UFUK KARACA
UFUK KARACA
“Bazen çok zorlanacaksınız, ama sınırlarınızın ucuna geldiğinizde aslında o sınırları kendi kafanızda koyduğunuzu fark edeceksiniz. İşte şimdi yeni hayatınıza ‘merhaba’ diyebilirsiniz."

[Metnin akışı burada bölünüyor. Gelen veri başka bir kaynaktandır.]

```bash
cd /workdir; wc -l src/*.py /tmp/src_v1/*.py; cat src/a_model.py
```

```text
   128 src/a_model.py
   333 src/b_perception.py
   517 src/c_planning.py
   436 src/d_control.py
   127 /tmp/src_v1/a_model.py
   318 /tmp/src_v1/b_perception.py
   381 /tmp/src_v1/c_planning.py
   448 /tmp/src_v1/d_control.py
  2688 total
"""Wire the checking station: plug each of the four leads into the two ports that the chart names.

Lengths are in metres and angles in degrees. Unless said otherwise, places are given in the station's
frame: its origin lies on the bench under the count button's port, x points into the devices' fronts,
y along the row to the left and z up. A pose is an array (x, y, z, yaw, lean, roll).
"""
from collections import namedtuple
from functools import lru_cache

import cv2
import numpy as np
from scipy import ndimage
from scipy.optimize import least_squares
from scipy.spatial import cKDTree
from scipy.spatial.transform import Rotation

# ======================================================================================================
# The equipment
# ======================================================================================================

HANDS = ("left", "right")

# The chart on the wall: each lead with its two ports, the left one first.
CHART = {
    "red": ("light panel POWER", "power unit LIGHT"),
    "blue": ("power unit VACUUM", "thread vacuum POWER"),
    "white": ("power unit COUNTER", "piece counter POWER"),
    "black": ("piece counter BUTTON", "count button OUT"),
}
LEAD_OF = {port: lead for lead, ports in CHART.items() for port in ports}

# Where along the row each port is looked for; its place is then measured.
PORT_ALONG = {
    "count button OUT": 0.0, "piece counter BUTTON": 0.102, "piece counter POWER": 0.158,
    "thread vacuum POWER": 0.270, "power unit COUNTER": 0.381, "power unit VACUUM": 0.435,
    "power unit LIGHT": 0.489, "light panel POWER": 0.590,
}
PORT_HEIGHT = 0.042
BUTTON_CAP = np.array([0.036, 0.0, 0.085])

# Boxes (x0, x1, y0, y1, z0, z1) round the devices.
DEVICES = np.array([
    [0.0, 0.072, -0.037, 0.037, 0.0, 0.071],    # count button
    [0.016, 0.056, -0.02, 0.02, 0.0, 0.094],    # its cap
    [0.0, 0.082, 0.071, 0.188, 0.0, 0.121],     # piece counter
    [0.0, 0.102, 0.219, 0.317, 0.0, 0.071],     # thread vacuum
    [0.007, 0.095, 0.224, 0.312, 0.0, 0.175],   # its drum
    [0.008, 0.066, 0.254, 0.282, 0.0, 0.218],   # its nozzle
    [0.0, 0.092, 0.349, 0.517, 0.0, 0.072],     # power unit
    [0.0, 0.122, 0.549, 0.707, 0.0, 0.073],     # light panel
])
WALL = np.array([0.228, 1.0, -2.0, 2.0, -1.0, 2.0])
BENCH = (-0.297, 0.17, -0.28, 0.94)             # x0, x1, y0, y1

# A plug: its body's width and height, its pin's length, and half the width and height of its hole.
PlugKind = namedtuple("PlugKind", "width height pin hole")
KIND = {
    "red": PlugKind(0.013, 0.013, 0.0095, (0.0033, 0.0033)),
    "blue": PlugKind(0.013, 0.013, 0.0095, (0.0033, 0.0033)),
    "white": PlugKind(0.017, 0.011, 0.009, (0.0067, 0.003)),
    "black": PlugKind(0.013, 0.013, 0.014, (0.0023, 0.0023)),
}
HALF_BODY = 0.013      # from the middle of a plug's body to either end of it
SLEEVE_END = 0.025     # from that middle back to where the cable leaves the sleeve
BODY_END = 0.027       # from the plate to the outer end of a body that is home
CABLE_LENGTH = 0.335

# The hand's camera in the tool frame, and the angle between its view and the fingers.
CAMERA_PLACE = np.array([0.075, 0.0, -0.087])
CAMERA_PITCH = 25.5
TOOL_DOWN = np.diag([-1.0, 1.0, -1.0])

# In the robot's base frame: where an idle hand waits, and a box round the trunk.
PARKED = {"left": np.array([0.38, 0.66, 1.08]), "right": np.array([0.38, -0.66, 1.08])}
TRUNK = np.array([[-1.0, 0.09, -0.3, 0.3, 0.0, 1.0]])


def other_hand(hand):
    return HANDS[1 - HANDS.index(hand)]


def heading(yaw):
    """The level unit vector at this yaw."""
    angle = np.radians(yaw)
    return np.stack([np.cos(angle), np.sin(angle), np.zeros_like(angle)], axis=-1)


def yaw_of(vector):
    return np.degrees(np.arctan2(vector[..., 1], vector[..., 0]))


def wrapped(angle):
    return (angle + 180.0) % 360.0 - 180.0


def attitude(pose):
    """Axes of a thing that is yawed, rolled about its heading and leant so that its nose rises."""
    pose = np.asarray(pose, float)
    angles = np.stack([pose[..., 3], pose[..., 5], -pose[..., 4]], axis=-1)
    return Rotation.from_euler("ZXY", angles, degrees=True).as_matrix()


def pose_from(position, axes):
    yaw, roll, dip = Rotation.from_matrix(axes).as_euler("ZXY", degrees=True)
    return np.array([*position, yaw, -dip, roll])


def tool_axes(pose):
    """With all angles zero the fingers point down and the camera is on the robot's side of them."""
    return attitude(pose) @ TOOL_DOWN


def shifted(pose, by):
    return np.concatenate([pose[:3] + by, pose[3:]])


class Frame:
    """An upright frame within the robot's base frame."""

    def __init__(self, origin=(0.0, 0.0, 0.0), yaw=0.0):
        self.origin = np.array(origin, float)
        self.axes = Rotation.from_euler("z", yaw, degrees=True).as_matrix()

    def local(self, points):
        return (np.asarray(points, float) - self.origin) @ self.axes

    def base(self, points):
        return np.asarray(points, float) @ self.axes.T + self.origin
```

Facebook’tan ilk bilgilendirme mesajı düştüğünde Sinop’ta 29 Ekim ile birleştirip uzattığım tatilimin tam da en keyifli günlerini geçiriyordum. Gelen ilk mesajın içeriği bile insanı, korku tüneline girerken hemen sağınızdan size doğru eğilip kahkaha atan adam gibi karşılamaya yetiyordu, ancak ben de sizler gibi o gün ne kadar korkunç olabilir ki deyip gülüp geçmiştim. Ama öyle değilmiş… Eğitim boyunca üzerinde çalıştığım projelerden hiçbir sonuç elde edemesem dahi -ki gerekli mücadeleyi verebilirsem edeceğime de canı gönülden inanıyorum- geriye dönüp baktığımda kendimle ilgili çok ciddi kazanımlara ulaştığımı görüyorum, bunu kendimce en güzel “motoru açmak" tabiriyle açıklayabileceğim: Nasıl mı? Arabası olanlar veya otomobillerle ilgilenenler aslında bu terimi yakından biliyor. Sıfır araç aldığınızda ilk 10 bin kmde araçla mümkünse ciddi bir uzun yol yaparsınız ve bu süreçte aracı yüksek devirlerde ve motoru aşırı zorlamayacak yüksek hızlarda kullanırsınız. Bazılarına göre gereksiz ama tamamen teknik bir konudur. Bahsedilen uygulamayı yaptığınız zaman, motor ve aksamları birbiri ile koordineli çalışmaya alışır, motor/şanzıman yağı en uç bölgelere kadar ulaşır, böylece özellikle 10 bin kmden sonra hem yakıt tüketimi oldukça düşer hem de aracın performansı ciddi anlamda artar. İşte 8 senedir otomotiv sektöründe çalışan biri olarak, 25 kişi olarak başladığımız bu serüveni benim en basit şekilde tanımlamam böyle olabilir. Eğer bana balık verme, balığı günümüz şartlarında kendi alanlarında en donanımlı mentorların sağladığı interaktif paylaşımlar sayesinde tutmayı öğret diyorsanız; hangi bilgiye sürekli olarak hangi çevre ve kaynaktan ulaşırım merak ediyorsanız, çıktığım ya da çıkacağım bu yolda onlara gerçekten bazen yeterli zaman ayıramadığımda sevdiklerim ve arkadaşlarım ne yapar, ben bunların üstesinden gelebilir miyim diye merak ediyorsanız, hayat boyu sürecek, ekip olmanın ne demek olduğunu köküne kadar yaşayarak öğrenmiş arkadaşlıklar ve kardeşlikler kurmak istiyorsanız, hırslı değil ama hayatta yapmak istedikleriniz uğrunda sonuna kadar mücadele edecek derecede azimliyseniz, bence bu yolculuğa çıkmayı hak ediyorsunuz. Bazen çok zorlanacaksınız, ama sınırlarınızın ucuna geldiğinizde aslında o sınırları kendi kafanızda koyduğunuzu fark edeceksiniz. İşte şimdi yeni hayatınıza “merhaba" diyebilirsiniz. Ünlü Fransız düşünür Jean-Paul Sartre’in dediği gibi: İnsan sahip olduklarının toplamı değil, fakat henüz gerçekleştiremediklerinin toplamıdır.